We all know that the whole purpose of an insurance company is to make money and that some of them will stop at nothing to limit or eliminate the benefits they owe their policyholders.

In fact, very often insurers use all kinds of inaccurate pretexts to justify the rejection of a claim in order to rake in millions of dollars in profits annually.

When an insured is opposed to the reimbursement of an insurance claim for services rendered by a member of the CPMDQ, this does not mean the end of the procedures for the insured because this marks only a step leading ultimately to the compensation in most cases.

When an insurer does not respect the terms of an insured contract and the latter refuses to pay the benefit as per the terms of the contract, regardless of the pretext for refusal, this is often only a tactic on the part of the insurance company. the insurer to discourage the insured from using the coverages of his contract and thus generate more profit each year.

When this situation turns out, according to the law on insurance, under any circumstances the insured should abandon his dispute to force his insurer to respect the terms of his contract, because if the insured does not dispute, the abuse of the The insurer’s share could persist and even worsen.

In reality, an insurance company is only a company incorporated by an NEQ number with the Registrar of Enterprises of Quebec (REQ). It is a company governed by the law on insurance, a company subject to the law of the Autorité des Marchés Financiers.

Thus, when an insurer refuses to reimburse a service for services rendered by a member of the CPMDQ, we are talking here about services to which the insured is entitled under the terms of his insurance contract, only the parties to the contract hold the legal rights to contest this dispute.

It is important to first understand group insurance contracts.

In a group insurance contract, three distinct parties are involved, namely the policyholder (the insured’s employer), the insurer (the insurance company) and the members (the insured).

The policyholder (the employer) is the party who concludes the insurance contract with the insurance company. It is this contract which describes the terms of the coverage offered and its content is binding on any person insured under this contract.

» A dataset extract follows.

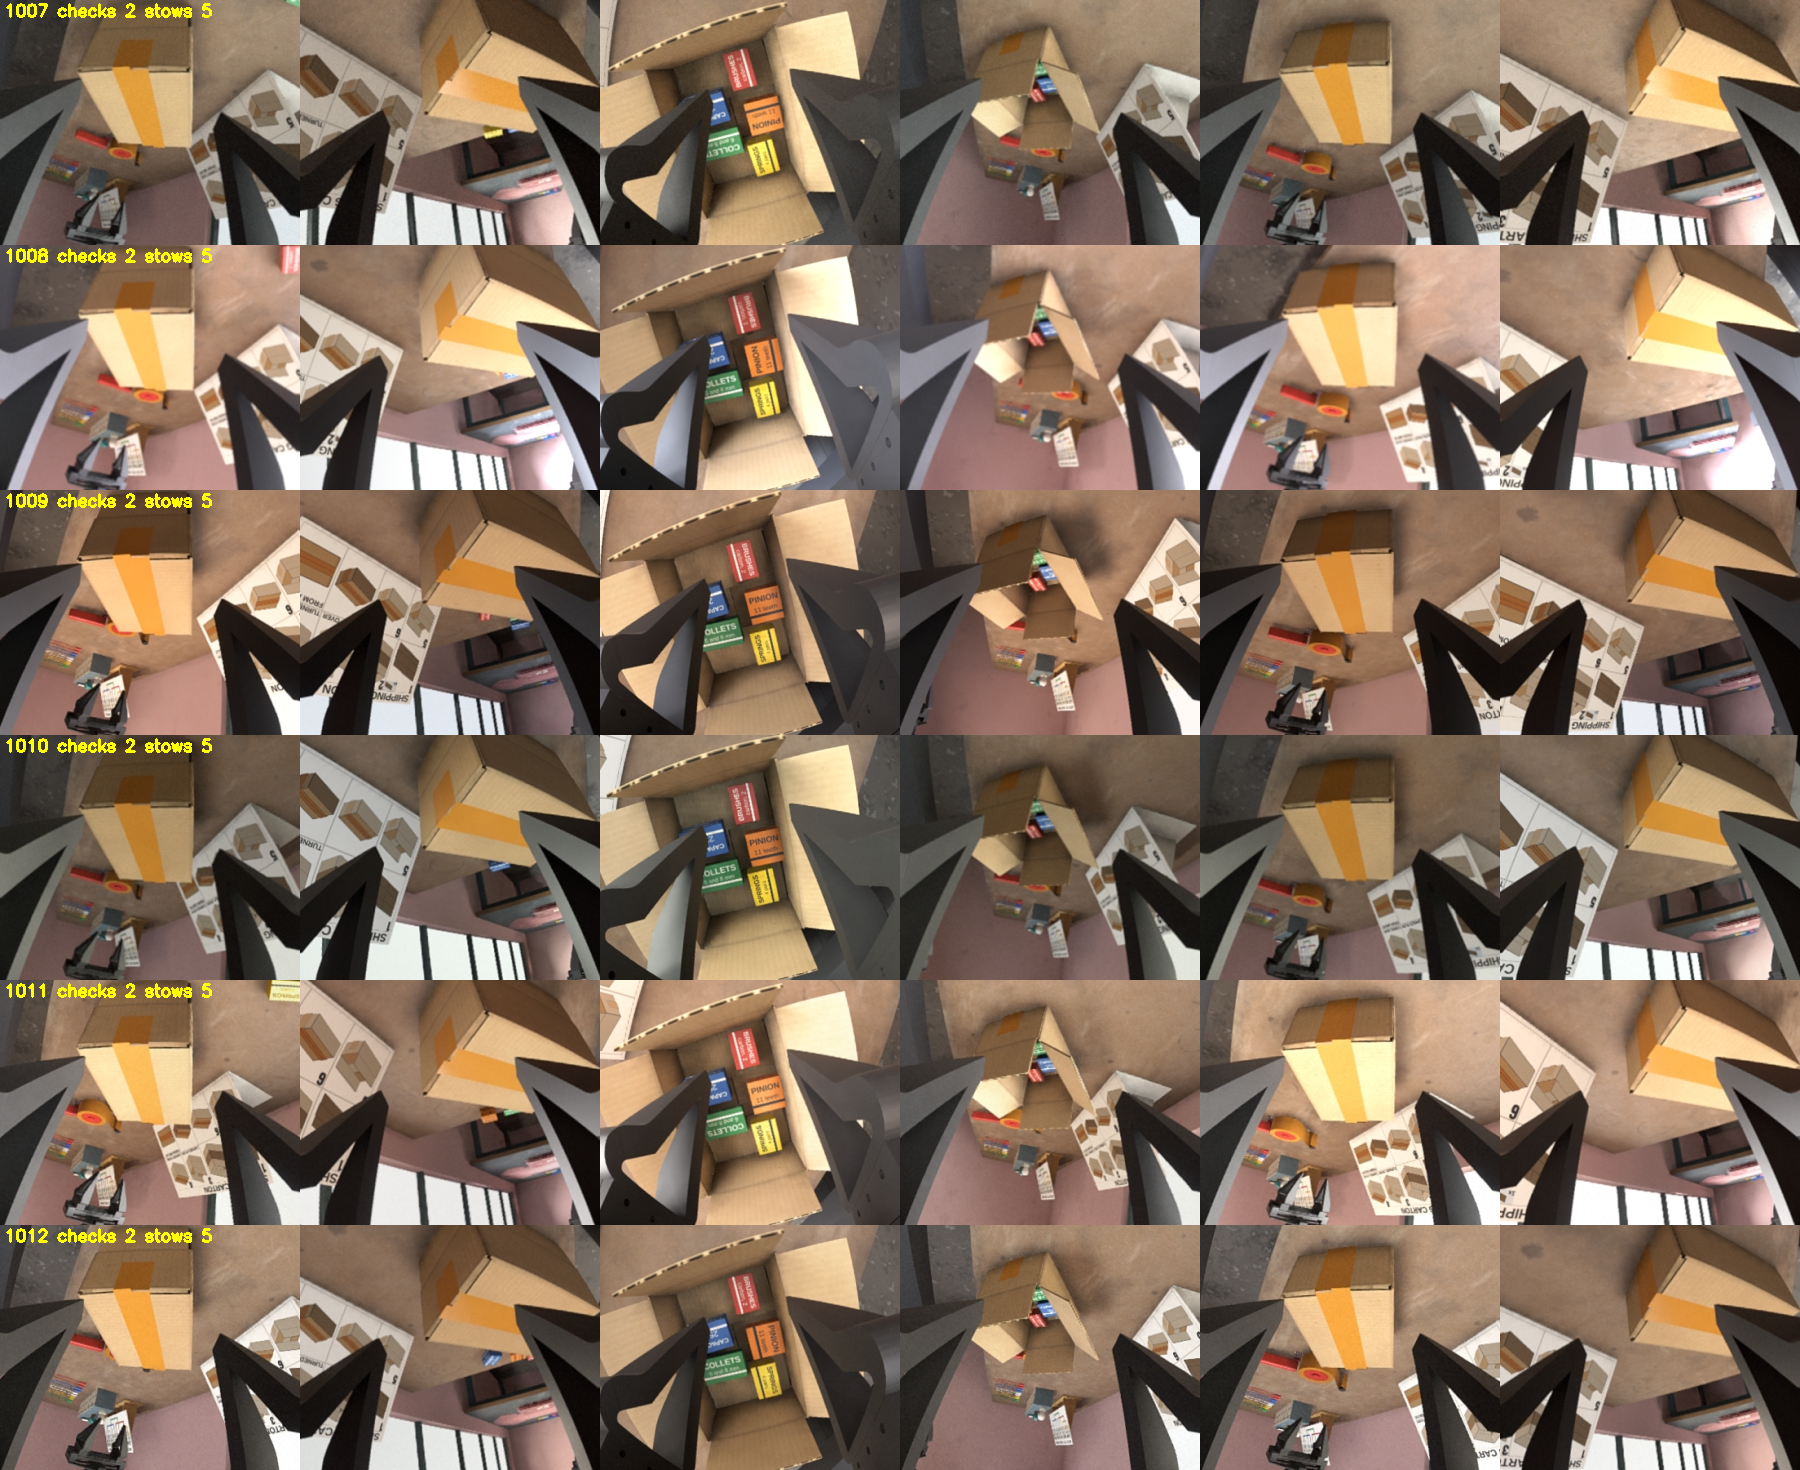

The participant is the person eligible for the contract who has completed an insurance enrollment form. (the insured)
The insurer (the insurance company)
The insurer is required to send the policyholder certificates attesting to the insurance coverage so that the policyholder can send them to each of the members (the policyholders).

In practice, the insurer also sends the policyholder (the employer) brochures describing the content of the insurance guarantees that are given to each of the members (the insured).

In the absence of government regulations regarding the practice of alternative medicine in Quebec, the fact that an insurance company is not a monitoring body mandated by the government, an insurer has no legal powers of investigation. with regard to the functioning of the CPMDQ nor on the evaluation of the academic skills of its members.

For this reason, an insurer cannot therefore refuse to pay for a service on the pretext that the service provider does not meet the criteria and requirements of the insurer or other pretexts prejudicial to the CPMDQ or to screw one of its members. Judgment CPMDQ c. SSQ November 2014

For the aforementioned reasons, when an insurer refuses to reimburse a receipt issued by a CPMDQ member because of a reproach from the CPMDQ or vis-à-vis the qualifications of its member, this can probably only be a pretext to on the part of the insurer to discourage the insured from continuing to consult therapists in order to eliminate a huge percentage of reimbursement requests by his insured.

Si vous êtes un assuré de la SSQ

KNOW YOUR REMEDIES

Insurance is an area where government institutions abound. So by the above facts, when an insured is in this kind of situation with his insurer, the fastest and most economical process for the insured to resolve this problem with his insurer is to file a complaint with the insurer. Autorité des Marchés Financiers, the body mandated by the government to regulate all insurance companies in Quebec. The AMF’s mission is to protect the public by providing assistance to policyholders by handling complaints received from policyholders and giving them access to dispute resolution services.

Following the filing of his complaint, in the event that the insured is dissatisfied with the way in which the Autorité des Marchés Financiers has handled his complaint, the insured may file a complaint against the Autorité des Marchés Financier with the Citizen’s Protector. .

The mission of the Protecteur du Citoyen is to protect the rights of citizens against all public services and government agencies in Quebec. The Citizen’s Protector is a neutral, impartial and independent institution of the government.

In the event that the insured is dissatisfied with the way the Citizen’s Protector is handling his complaint against the AMF, the insured may file a claim with the Small Claims Division court.

The Small Claims Division is a court where you must represent yourself, without a lawyer. However, you can consult a lawyer to help you prepare your case. Your case may be heard if you claim an amount that does not exceed $ 15,000, without interest.